Artigo publicado no jornal O Globo, em 03.08.2017

Existe algo comum, nem sempre perceptível, entre o Brasil, Estados Unidos e Inglaterra neste momento. São países que estão vivendo de curto prazo. Suas governabilidades estão sobre grande estresse.

Não se pode dizer com certeza como será, mesmo a médio prazo, a Inglaterra com o Brexit. Nem como serão os Estados Unidos diante de Donald Trump e as crescentes dificuldades na Casa Branca, na sua família. Nem como estaremos nós, Brasil.

Muitos acreditam que crises de governabilidade são isoláveis. Não atingem diretamente o eleitor. Ledo engano.

Ao contrário, afetam o cotidiano de todos. Os ingleses não sabem se no próximo ano viajarão livremente pela Europa. Os americanos não sabem como será seu tratamento de saúde. O brasileiro não sabe se terá emprego. E por aí vamos.

Estamos vivendo cada vez mais no curto prazo. Pode um país viver positivamente só com o hoje, sem o amanhã?

Pois é este o principal resultado da decisão da Câmara, que aliás temos de respeitar. Para obtê-la, o governo empenhou sua governabilidade, seu curto futuro. Quem sussurra isto é o próprio governo.

Já está no ar o ministro Henrique Meirelles ameaçando prováveis novos impostos. Desconfia com certeza que a prometida reforma da Previdência não deve passar. Faz cinco dias que o presidente Temer cedeu aos ruralistas.

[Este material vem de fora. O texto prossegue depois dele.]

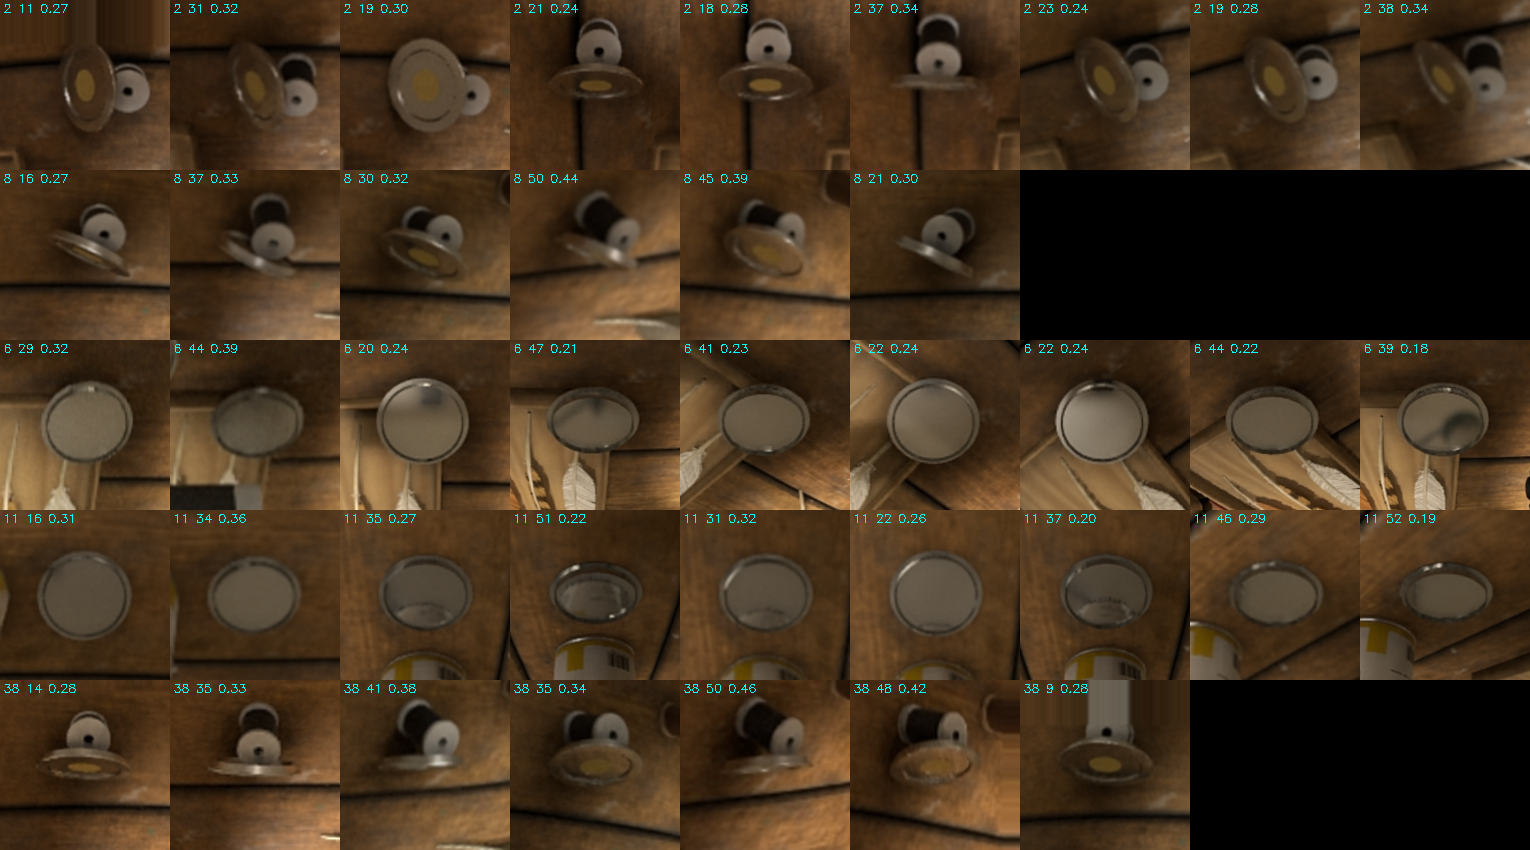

Manterá a previdência que queriam.

Como já está sendo tocado o prelúdio, entre os próprios ministros do governo, de que o teto orçamentário não será respeitado. O déficit fiscal não será contido. Governos de curto prazo são em geral governos sem força suficiente. Não conseguem implantar e concretizar as próprias metas. É quase um paradoxo esperar que governo de transição faça reformas estruturais.

Não basta que um país tenha instituições democráticas. É preciso que funcionem e que assegurem a todos uma certa estabilidade de vida, inclusive temporal.

A Câmara fez um corte no tempo. Alguns congressistas votam por liberação de recursos efêmeros. Outros votam para não serem investigados. E assim, ao chegar a 2018, tudo será diferente. Há um nítido corte de governabilidade ameaçando nossas instituições.

Às vezes, vão-se as joias e salvam-se os dedos. Às vezes, ao contrário, vão-se os dedos e ficam as joias.

Em nome de continuar governando hoje, o governo Temer pareceu abrir mão de governar amanhã.